In un contesto It e business di crescente complessità, l’application delivery è un punto chiave per recuperare efficienza operativa e velocità di risposta. Ma come impostare una strategia per ottimizzare e automatizzare la distribuzione di dati e workload? Il tema è stato discusso durante una recente Tavola Rotonda di Redazione organizzata da ZeroUno in collaborazione con Riverbed.
Stefano Uberti Foppa, Direttore di ZeroUno, esordisce commentando l’attuale scenario di Digital Disruption: “Grazie all’intelligenza software, le aziende possono creare prodotti e servizi che intercettano le esigenze di fruizione degli utenti, con un’offerta customer centrica, altamente profilata”. Il mercato è altresì attraversato da fenomeni di contaminazione, globalizzazione, mergers and acquisitions. “Tutta questa complessità – prosegue il direttore – si riverbera sia sui modelli organizzativi e skill professionali sia sui sistemi informativi, alla base della capacità di risposta delle aziende. L’informatica deve essere liquida (ovvero, flessibile) e, secondo la ormai famosa definizione di Gartner, bimodale (cioè, capace sia di gestire, ottimizzandolo, l’esistente sia di introdurre innovazione)”. Business e It devono essere contestualmente agili: si profila necessario un approccio di network e application management teso alla qualità del servizio e alla user experience, attraverso una corretta governance tecnologica.
Reti e datacenter verso il software-defined
L’intervento di Frank Lyonnet, Deputy Cto di Riverbed, descrive l’evoluzione delle infrastrutture It: prima basate su risorse on premise e un accesso a Internet centralizzato (le filiali per connettersi a Internet passano dal datacenter), con la tecnologia Mpls (MultiProtocol Label Switching) a regolare la Wan, oggi presentano applicazioni commodity sul cloud pubblico e un accesso alla Rete distribuito, che vede la combinazione di connessioni Mpls (tra Ced e filiali) e più economiche soluzioni broadband verso Internet e i cloud (figura 1).

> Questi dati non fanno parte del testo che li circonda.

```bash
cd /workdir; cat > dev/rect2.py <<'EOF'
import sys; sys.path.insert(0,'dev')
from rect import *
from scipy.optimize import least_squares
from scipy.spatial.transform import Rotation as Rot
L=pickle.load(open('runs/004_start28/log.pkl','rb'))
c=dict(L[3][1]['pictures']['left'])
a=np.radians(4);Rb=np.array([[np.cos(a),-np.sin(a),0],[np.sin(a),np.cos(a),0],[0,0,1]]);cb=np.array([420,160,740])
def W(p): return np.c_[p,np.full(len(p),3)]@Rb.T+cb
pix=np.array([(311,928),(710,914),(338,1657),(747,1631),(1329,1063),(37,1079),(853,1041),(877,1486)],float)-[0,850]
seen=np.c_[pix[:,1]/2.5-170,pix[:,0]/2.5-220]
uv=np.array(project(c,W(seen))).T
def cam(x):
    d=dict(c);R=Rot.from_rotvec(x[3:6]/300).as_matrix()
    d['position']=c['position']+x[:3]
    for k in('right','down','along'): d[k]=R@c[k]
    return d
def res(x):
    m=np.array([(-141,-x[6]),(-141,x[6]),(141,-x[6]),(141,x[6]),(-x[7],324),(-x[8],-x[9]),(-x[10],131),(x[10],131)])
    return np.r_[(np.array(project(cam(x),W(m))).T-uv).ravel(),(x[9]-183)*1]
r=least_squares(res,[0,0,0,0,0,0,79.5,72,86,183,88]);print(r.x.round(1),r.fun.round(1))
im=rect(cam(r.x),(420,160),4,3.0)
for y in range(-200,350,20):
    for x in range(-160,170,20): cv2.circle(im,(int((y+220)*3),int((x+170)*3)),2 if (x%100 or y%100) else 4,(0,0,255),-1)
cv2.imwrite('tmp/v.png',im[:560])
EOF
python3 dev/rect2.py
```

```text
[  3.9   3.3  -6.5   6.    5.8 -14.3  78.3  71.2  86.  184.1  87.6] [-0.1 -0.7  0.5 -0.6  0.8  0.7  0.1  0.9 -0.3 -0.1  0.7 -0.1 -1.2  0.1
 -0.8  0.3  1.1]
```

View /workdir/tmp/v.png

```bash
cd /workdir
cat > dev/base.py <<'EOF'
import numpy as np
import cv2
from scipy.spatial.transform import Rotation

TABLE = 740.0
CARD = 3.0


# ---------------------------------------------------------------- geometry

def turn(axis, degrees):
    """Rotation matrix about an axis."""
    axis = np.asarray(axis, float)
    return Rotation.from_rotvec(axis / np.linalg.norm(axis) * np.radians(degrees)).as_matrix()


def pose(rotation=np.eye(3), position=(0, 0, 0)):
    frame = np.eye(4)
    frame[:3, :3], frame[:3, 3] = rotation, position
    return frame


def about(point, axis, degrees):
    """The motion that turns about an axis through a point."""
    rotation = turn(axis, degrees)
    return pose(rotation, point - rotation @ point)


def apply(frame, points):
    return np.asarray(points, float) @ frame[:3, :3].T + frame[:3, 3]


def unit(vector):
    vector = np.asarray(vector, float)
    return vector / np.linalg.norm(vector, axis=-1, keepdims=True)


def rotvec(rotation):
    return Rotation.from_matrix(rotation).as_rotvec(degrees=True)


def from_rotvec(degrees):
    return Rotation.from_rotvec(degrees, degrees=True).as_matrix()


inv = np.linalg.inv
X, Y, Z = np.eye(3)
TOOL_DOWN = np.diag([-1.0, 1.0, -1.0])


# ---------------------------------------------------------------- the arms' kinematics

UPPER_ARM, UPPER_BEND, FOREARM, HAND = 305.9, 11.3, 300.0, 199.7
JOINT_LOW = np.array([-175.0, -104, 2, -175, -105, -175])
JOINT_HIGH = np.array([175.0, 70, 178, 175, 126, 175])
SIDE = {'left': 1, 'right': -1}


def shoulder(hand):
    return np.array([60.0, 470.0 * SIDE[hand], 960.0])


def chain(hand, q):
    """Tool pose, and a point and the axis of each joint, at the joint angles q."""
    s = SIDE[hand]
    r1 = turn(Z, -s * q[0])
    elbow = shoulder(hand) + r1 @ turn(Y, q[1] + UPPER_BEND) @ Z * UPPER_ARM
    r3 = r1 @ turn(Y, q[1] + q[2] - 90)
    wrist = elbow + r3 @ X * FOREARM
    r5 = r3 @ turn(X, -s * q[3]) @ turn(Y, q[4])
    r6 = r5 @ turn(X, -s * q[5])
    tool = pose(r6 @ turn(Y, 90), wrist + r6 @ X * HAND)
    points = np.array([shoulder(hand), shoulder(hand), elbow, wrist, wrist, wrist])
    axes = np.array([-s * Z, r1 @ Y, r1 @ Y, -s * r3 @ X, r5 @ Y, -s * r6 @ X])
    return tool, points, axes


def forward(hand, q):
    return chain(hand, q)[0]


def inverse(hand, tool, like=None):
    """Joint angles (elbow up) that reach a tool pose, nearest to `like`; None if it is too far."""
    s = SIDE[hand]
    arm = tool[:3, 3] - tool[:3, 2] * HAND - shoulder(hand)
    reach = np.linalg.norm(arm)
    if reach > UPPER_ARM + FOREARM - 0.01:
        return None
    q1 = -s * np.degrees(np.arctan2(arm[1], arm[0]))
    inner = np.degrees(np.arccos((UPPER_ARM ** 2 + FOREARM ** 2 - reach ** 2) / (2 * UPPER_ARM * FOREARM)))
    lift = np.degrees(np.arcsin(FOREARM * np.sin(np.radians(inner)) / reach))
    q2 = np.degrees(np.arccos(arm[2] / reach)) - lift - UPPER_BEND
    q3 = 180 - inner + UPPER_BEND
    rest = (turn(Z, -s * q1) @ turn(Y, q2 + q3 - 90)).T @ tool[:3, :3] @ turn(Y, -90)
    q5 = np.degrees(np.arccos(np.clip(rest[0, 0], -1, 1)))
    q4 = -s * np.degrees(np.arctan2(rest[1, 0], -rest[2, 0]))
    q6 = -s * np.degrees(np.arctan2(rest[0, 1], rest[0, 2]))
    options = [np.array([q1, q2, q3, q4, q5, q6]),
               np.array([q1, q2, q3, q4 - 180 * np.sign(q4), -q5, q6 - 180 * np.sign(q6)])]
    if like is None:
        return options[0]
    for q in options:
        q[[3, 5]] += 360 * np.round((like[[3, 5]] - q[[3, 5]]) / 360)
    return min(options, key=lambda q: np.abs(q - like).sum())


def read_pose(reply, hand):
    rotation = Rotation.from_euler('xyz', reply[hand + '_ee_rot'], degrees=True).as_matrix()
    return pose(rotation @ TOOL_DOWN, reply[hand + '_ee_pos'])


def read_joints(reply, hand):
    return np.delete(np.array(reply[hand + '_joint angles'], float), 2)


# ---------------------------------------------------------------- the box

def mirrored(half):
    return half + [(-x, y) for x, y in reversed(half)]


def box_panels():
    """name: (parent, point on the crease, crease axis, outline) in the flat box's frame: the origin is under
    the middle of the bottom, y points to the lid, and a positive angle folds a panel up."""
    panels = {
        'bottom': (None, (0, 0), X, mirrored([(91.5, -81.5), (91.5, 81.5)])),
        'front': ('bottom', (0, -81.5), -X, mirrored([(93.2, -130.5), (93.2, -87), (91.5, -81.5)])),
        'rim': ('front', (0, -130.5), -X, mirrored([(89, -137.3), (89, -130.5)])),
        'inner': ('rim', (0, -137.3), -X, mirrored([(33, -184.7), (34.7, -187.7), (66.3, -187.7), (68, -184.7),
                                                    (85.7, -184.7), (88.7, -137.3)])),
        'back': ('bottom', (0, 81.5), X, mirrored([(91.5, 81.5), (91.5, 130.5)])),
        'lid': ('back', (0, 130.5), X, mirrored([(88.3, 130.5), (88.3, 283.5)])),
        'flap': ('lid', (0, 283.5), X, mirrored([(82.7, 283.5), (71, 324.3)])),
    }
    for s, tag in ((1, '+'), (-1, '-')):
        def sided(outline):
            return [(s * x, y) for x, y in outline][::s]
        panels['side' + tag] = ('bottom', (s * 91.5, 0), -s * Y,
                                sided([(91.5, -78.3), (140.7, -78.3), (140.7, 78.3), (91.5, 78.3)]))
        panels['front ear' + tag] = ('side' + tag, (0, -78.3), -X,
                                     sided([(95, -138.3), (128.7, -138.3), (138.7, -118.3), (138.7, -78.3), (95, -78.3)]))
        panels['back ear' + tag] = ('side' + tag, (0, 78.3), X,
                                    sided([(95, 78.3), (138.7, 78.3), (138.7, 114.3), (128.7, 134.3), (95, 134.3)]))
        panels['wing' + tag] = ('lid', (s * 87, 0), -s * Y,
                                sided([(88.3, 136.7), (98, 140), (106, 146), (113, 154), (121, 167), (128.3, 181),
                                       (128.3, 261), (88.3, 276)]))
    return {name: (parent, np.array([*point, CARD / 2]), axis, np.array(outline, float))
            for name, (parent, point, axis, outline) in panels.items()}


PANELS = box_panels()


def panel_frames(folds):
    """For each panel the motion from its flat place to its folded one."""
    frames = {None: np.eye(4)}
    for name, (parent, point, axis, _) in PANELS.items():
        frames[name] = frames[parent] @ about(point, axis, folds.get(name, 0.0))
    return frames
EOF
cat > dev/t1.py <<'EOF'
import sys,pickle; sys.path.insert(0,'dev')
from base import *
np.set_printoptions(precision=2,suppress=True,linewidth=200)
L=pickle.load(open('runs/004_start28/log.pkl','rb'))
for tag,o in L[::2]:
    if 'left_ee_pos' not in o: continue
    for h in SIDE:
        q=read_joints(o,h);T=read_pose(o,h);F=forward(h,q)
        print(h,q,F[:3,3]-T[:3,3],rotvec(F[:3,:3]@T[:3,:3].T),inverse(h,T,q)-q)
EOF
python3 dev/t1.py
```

Il passo successivo è rappresentato dall’approccio software-defined applicato al datacenter e quindi anche alla componente di networking; sul cloud vengono spostati anche i workload custom (non solo le applicazioni standard), mentre la tendenza è semplificare il più possibile le filiali: ad esempio, i firewall e gli altri strumenti di sicurezza vengono trasferiti oltre il perimetro aziendale del singolo branch e centralizzati nel pop del service provider.
Negli anni a seguire, si arriverà al modello ibrido (public compute e storage privato, almeno nello stadio iniziale; la migrazione parziale del core storage sarà a tendere), con applicazioni critiche trasferite sul cloud, il perimetro It sempre più esteso, la commistione di un’ampia varietà di servizi di rete e modelli di delivery (figura 2). “Il vero desiderio delle aziende – dichiara il Deputy Cto – è avere le risorse necessarie alle proprie applicazioni perché siano allineate agli obiettivi di business. La soluzione è il network on demand, che garantisce la disponibilità quando e dove necessaria, virtualizzando gli asset di rete”.
Digital Disruption: i percorsi delle imprese
La vision presentata apre le porte al dibattito. Prende parola Giuseppe Vitobello, Ict Manager di Eni (la società è fresca di un importante progetto di rinnovamento It, con l’inaugurazione a fine 2013, del nuovo green data center): “Siamo partiti con il cloud privato e alcune sperimentazioni di ibrido; da un paio d’anni, abbiamo ottimizzato la componente infrastrutturale e applicativa per quanto possibile. Ma la razionalizzazione non è il target, piuttosto un punto di partenza”.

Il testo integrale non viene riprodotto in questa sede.